Monday, October 22, 2007

Never underestimate the need for good communication skills...

When negotiating ransom for a cell phone, it's important to stand your ground...just as a Lancaster, PA ne'er-do-well did when he demanded $185,000 from his purse-snatching victim for her phone's safe return.

He settled for $200 -- and an arrest.

Click HERE for story.

Friday, October 19, 2007

I take thee, Sluggo ...

OK, we all know men don't ask for directions, but how long do ya have to hold a grudge? Violence erupted at 36,000 feet when a newly-wed husband, having squabbled over bungled driving directions for hours on end with his bride, decided to end the argument ...

by punching her in the face on their Air Tran flight?!?!?!
I do NOT!


I'm awaiting the inevtiable cry from the bride of, " But Mama, I luuuuuuuuuuuuuuuv 'im!"

Click HERE for story.


Defending the Caveman

Well, shut mah mouth ... and open theirs!
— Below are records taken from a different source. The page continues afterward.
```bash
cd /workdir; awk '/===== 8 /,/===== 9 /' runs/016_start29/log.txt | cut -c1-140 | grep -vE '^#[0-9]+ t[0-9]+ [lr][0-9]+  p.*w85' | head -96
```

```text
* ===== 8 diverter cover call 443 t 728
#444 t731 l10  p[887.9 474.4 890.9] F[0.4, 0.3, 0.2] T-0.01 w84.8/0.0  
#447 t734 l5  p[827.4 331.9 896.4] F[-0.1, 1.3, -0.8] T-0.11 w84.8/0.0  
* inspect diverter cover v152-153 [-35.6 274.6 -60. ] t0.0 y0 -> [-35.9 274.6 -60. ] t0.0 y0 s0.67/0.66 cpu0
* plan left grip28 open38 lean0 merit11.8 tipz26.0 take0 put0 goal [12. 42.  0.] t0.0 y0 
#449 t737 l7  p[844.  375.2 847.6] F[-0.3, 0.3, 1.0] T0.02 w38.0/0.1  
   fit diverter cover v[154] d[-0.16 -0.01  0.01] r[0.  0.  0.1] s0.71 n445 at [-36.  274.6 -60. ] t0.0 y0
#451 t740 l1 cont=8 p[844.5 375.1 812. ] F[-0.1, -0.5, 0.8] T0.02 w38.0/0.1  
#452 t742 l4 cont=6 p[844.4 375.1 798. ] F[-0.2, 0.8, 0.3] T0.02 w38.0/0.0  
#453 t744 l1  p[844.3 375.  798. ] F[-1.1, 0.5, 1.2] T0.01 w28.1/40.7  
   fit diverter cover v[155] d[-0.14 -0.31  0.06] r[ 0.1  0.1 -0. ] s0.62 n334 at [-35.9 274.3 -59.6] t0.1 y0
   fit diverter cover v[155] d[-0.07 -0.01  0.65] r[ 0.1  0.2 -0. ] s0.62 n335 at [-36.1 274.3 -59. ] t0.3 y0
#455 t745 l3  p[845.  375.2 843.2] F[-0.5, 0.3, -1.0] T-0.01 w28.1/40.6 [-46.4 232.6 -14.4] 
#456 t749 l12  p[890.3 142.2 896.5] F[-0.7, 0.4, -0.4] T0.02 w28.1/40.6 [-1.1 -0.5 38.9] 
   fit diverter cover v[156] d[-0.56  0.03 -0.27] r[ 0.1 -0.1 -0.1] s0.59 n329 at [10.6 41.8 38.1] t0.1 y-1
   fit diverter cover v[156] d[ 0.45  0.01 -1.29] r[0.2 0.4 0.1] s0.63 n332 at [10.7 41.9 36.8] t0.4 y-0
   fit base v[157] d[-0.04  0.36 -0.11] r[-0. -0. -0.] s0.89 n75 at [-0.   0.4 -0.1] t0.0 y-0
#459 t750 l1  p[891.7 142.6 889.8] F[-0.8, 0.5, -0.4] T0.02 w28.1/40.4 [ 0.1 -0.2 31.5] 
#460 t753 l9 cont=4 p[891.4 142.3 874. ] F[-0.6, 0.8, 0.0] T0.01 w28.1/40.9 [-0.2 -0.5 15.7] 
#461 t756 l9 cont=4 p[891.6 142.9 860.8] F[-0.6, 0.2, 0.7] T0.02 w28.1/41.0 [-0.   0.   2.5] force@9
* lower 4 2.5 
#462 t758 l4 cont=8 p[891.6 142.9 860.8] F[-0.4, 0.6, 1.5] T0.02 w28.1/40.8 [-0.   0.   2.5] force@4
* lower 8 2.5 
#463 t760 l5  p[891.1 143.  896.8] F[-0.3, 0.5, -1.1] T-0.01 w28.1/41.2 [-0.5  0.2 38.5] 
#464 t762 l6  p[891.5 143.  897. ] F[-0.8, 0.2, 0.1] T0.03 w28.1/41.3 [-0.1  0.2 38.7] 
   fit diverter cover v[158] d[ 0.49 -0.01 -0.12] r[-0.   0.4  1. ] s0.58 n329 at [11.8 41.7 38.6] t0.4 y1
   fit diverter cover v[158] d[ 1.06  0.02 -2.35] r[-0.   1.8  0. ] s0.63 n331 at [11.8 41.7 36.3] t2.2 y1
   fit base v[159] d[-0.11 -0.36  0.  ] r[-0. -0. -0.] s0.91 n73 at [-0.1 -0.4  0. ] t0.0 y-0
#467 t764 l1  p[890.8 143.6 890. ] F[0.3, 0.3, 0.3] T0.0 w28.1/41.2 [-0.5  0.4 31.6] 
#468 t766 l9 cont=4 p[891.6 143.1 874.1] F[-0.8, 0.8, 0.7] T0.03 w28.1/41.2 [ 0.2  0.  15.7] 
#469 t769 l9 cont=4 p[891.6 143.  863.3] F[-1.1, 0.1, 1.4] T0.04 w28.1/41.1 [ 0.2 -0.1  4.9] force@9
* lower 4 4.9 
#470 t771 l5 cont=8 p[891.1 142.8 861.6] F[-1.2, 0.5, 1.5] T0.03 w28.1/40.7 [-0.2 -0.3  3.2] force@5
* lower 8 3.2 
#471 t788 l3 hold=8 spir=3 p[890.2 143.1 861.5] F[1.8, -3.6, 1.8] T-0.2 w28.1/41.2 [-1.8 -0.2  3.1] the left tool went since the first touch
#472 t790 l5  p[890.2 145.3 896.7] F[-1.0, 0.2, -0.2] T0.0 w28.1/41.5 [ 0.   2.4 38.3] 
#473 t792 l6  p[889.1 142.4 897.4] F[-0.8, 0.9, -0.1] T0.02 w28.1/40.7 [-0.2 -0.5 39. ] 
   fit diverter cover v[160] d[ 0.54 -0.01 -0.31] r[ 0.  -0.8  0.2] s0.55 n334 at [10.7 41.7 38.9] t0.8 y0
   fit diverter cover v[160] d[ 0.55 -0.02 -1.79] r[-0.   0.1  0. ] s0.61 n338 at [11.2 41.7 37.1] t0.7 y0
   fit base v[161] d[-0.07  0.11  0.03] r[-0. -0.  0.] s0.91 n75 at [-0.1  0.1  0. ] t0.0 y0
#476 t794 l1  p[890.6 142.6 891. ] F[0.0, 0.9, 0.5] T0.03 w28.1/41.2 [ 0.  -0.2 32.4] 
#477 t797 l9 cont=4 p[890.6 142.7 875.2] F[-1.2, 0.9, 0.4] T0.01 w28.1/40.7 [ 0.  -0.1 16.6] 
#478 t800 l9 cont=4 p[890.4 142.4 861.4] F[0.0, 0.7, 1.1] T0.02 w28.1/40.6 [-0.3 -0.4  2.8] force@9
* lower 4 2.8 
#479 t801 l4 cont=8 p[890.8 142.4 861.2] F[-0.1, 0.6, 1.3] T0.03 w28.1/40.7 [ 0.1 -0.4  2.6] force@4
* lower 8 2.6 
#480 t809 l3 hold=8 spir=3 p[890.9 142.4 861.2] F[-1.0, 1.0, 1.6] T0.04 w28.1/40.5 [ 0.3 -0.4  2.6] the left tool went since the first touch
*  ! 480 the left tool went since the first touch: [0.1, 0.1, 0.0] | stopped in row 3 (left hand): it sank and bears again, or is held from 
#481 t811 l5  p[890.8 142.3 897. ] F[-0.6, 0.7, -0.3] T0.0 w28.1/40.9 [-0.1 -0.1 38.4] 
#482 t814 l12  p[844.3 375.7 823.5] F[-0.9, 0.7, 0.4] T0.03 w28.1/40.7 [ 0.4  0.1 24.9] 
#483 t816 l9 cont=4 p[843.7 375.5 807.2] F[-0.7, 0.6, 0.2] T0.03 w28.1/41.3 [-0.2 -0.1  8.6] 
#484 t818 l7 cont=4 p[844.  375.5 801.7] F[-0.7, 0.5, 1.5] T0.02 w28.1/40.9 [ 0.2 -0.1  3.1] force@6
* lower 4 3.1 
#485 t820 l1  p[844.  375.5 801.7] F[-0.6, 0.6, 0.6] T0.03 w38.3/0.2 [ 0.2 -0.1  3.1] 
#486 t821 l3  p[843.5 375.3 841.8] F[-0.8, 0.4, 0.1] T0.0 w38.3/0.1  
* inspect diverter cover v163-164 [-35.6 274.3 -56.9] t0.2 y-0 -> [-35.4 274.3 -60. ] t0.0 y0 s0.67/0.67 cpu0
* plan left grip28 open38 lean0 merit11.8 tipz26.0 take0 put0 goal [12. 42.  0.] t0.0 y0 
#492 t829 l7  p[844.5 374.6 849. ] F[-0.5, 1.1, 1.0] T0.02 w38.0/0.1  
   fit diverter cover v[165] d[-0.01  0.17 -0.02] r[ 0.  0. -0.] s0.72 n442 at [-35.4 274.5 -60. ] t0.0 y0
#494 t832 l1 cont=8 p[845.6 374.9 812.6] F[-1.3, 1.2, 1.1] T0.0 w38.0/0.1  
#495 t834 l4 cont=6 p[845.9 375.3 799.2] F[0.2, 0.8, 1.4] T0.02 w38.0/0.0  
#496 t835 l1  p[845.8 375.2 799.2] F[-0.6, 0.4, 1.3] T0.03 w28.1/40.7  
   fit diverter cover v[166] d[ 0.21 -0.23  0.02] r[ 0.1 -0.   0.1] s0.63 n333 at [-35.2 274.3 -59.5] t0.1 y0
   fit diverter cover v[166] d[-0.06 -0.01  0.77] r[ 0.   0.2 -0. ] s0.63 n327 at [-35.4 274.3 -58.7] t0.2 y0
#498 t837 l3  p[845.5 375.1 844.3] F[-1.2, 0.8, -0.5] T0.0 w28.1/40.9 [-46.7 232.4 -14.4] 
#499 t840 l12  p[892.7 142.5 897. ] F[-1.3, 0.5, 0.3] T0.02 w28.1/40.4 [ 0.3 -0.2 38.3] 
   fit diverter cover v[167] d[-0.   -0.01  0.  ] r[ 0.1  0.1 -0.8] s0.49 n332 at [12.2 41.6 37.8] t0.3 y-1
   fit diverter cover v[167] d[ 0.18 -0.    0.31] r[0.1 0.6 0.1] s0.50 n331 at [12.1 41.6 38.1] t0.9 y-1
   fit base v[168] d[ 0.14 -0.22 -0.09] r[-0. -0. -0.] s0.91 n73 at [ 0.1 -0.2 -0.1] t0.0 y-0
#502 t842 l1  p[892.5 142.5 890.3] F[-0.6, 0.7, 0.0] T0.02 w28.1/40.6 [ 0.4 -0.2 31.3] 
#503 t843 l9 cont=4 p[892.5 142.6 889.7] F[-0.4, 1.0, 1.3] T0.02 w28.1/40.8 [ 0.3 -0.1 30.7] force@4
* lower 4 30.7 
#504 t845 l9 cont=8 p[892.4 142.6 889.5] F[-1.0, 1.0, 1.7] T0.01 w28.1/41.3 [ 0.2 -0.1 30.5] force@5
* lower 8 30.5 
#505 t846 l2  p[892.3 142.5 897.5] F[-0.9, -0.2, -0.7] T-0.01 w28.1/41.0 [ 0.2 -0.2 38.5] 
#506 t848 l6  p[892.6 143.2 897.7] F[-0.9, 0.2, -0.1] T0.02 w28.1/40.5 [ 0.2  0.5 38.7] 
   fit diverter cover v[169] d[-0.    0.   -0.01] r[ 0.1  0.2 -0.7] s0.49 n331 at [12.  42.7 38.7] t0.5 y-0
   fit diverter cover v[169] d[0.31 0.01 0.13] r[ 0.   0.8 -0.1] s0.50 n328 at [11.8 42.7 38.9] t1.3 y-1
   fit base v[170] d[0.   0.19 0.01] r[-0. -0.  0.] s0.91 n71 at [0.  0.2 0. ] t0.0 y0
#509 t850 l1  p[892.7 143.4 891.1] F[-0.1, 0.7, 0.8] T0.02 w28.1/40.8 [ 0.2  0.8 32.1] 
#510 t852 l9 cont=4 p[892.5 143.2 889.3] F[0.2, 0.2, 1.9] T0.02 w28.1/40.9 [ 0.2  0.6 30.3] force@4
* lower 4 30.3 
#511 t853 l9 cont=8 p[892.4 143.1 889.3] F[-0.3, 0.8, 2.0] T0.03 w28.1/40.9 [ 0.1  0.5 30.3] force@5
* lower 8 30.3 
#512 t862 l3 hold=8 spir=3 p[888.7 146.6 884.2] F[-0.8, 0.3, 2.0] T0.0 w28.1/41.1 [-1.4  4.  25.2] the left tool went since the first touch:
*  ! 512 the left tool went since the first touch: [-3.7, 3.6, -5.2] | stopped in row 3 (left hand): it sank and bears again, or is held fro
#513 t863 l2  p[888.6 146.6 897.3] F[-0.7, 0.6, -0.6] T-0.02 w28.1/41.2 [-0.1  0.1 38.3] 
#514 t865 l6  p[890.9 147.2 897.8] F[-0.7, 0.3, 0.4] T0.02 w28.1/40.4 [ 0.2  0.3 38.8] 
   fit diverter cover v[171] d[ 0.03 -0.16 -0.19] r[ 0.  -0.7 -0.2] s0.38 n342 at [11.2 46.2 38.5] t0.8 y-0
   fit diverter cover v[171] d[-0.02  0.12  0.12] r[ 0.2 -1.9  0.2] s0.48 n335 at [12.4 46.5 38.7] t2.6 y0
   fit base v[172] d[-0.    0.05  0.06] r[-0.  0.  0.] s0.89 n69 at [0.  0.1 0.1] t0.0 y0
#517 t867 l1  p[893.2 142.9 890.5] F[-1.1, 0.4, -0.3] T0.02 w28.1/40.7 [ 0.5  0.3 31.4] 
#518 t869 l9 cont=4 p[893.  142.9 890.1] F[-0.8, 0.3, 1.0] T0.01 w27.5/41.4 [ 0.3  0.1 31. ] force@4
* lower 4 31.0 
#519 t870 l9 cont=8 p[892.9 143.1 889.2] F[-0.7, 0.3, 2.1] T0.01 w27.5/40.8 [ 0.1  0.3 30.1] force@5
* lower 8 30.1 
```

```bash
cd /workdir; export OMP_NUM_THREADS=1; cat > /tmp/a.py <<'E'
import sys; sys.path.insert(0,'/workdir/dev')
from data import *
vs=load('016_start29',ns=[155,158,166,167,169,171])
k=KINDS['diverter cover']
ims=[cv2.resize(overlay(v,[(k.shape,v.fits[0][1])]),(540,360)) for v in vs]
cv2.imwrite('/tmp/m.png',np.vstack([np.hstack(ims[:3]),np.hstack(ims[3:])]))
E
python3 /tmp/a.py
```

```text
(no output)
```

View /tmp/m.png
Could cavemen really speak? Scientist think so after scouring through ancient DNA.

This explains my ex-husband's ability to say "football" and "Cheetos."



Click HERE for story.

Wednesday, October 17, 2007

Having a potty mouth will cost you...

A Scranton woman's wallet is $300 lighter today after being fined for cussing-out her overflowing toilet. Not to mention a possible 90-day jail sentence for her potty mouth.

Click HERE for story.

If at first you don't succeed in marriage, try and try again (x9)

Eight wives ... 67 children.

Dear sweet lord. All I can think about is the alimony.

Abu Arrar, a Israeli Bedouin, is contemplating the addition of wife #9 to his fold. Now, he hasn't actually divorced any of the other 8, but he has officially renounced 7 of them.

Which ... uh ... makes it OK?

Click HERE for marital bliss.

Dashboard Confessional, Chocolate Jesus

Catholics across the world were pissed in April of this year when artist Casimo Cavallaro unveiled his anatomically correct chocolate sculpture of Jesus Christ.

Coincidentally named "Sweet Jesus," the piece will be back on display on the 27th of October in a Chelsea art gallery following the hubub earlier in the year.

I wanna break me off summa dat!

Click HERE for story.

Monday, October 15, 2007

Both hand where I can see 'em, buddy!

A Spokane, Washington man is under arrest this morning for allegedly taking a van from a local Chrysler dealership for a test(icles) drive.

One word: ew.

Click HERE for story.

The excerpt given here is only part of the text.